Bir Toros köknarı sağlı sollu. Bunlar da çok iyi korunaklı iki Fen Fakültesi binasının arasında en güzel formuna ulaşmış. Yine egzotik olan su servileri var. Ana vatanları Virginia olan kurşun kalem ardıçları var. Onlardan da bir tanesi yine anıt ağaç statüsünde. 400 ila 500 arasında tür sayısıyla temsil ediliyor.
Bunların yaklaşık 140 tanesi ağaç türü ve çalılar. Mesela Akçaağaç koleksiyonumuz var. Yine doğal olarak yetişen 5 çam türünün 4’ünü bu bahçede görmek mümkün. Dünya üstünde mevcut 3 tane sedir ağacı var ve bunların 3’ü de yine bahçemizde var. Bunlar eğitim amaçlı çok iyi karşılaştırmaların yapıldığı, öğrencinin direkt ağacın yanında eğitim aldığı türler.

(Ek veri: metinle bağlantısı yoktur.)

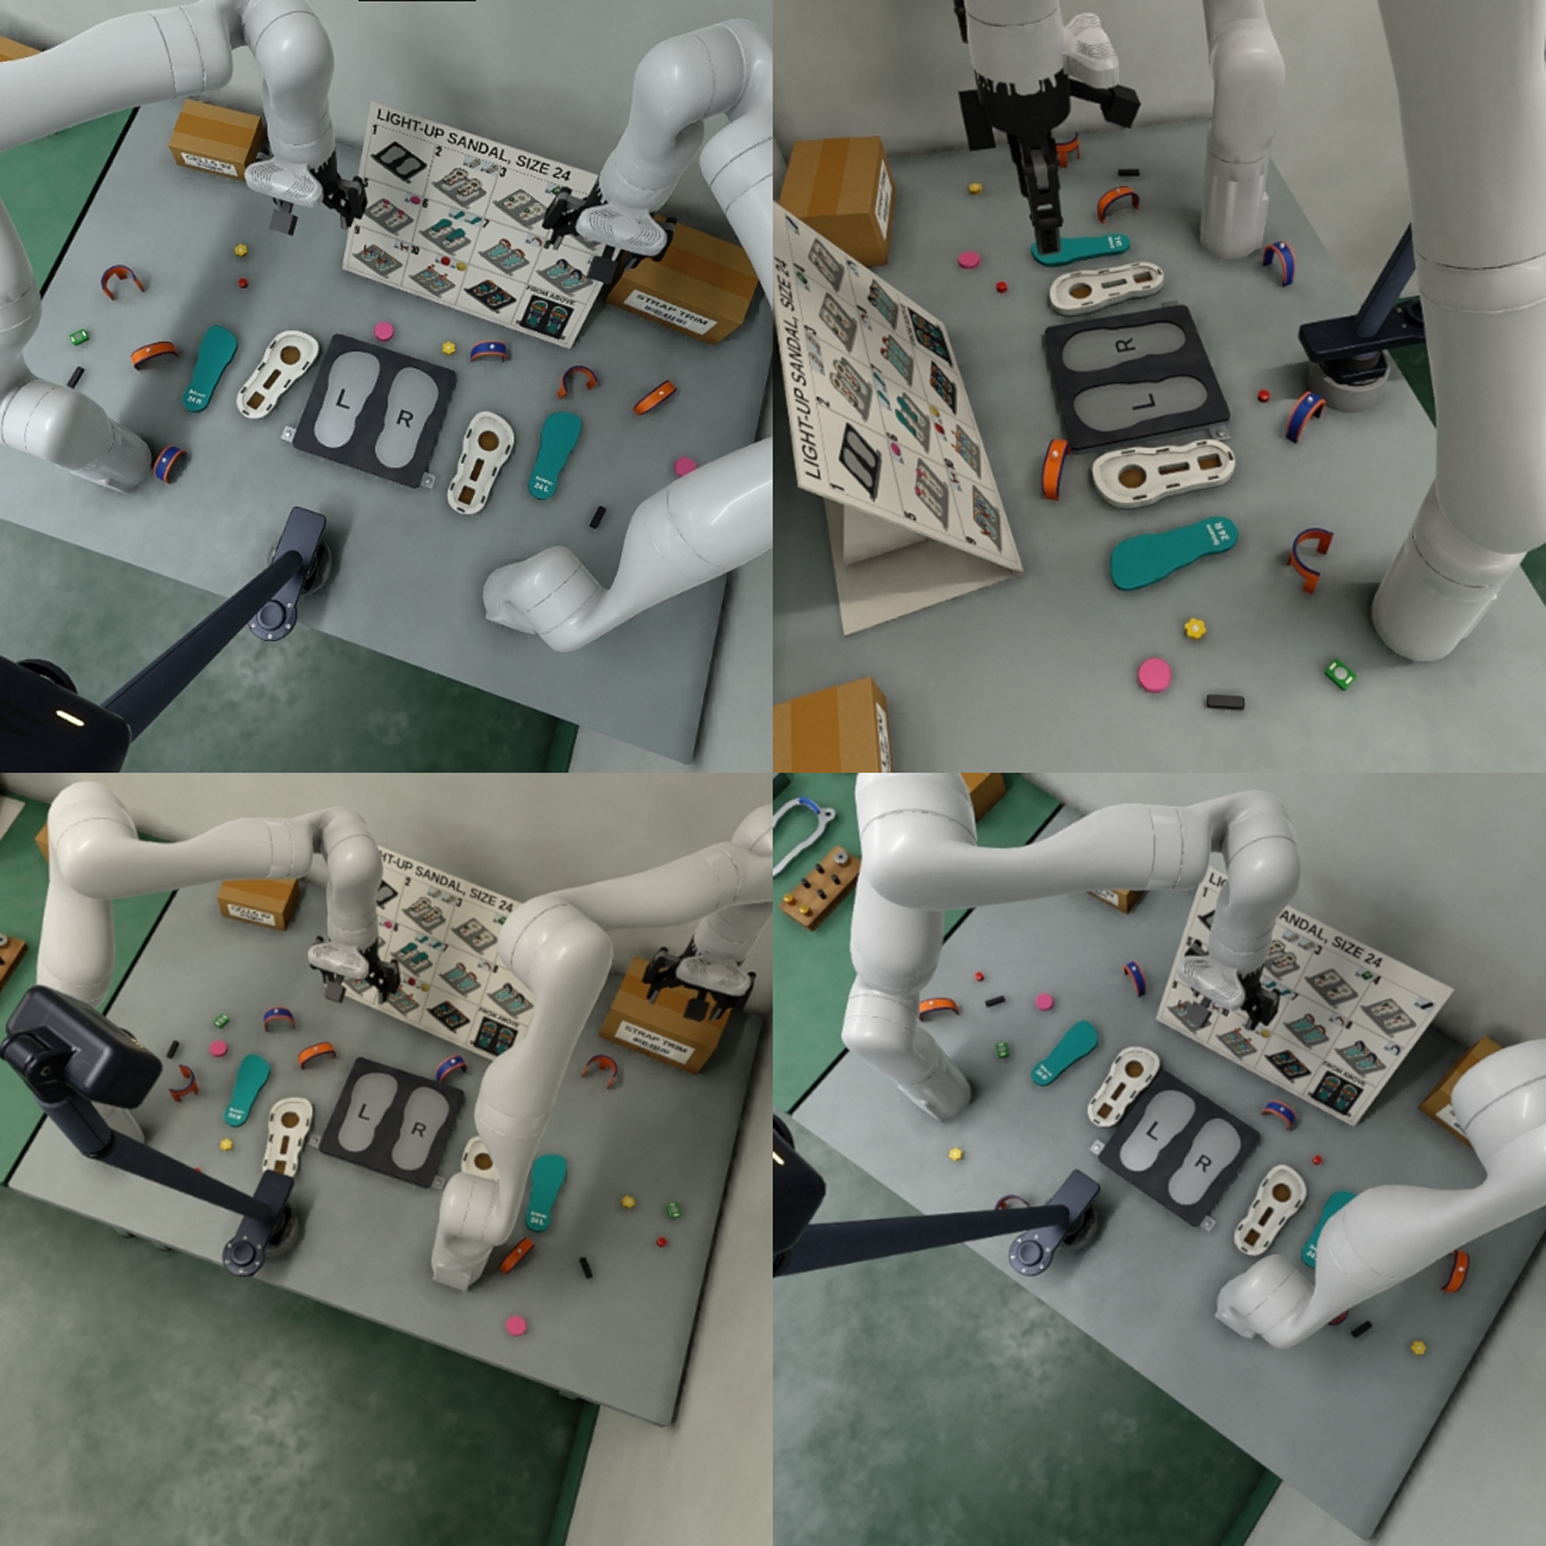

Bu bahçe öyle bir düzenle yapılmış ki her mevsim çiçekli bitkiler görebileceğiniz bir düzene sahip. Bu aynı zamanda sadece öğrenciler için değil, çevreden de çok ilgi çeken Ankara şehir içerisindeki en güzel bahçelerden biri olarak görev de yapıyor aynı zamanda” ifadelerini kullandı.
Çeşitli hayvan türleri var
Körüklü, bahçede 2 yaşamlı, sürüngen ve memeli olmak üzere 9 hayvan türünün, 26 kuş türünün, 30 omurgasız hayvan türünün bulunduğu söyledi. Körüklü, şu ifadeleri kullandı:
“Özellikle kuş çeşitleri, bitki çeşitliğine bağlı, şehir içerisinde bazı göçmen kuşların da ziyaret ettiği ve kışın beslendiği bir alan burası. Yerli türlerimizden pek çok kuş çeşidinin yanı sıra böcek çeşitliği de var. Memeli türleri var ki bunlar içerisinde kedi, köpek dışında da kaplumbağa gibi bir sürüngen ve aynı zamanda kirpi türü var. Onun dışında bazı akşamları rastladığımız kulaklı orman baykuşu gibi şehir içerisinde kolay kolay göremeyeceğiniz türler de bu bahçeyi barınak olarak kullanıyor. Mantar türleri var. Yine bu bahçede kara yosunu dediğimiz yosun türleri var. Havuzlarda balıklarımız var ve bunlarla beraber belki de hala tespitini yaptığımız yeni türler de ilave oluyor. Son birkaç yıldır özellikle yeşil papağanlar ve sincaplar buraya getirildi. Bahçemizin türleri arasına girdi onlar da.”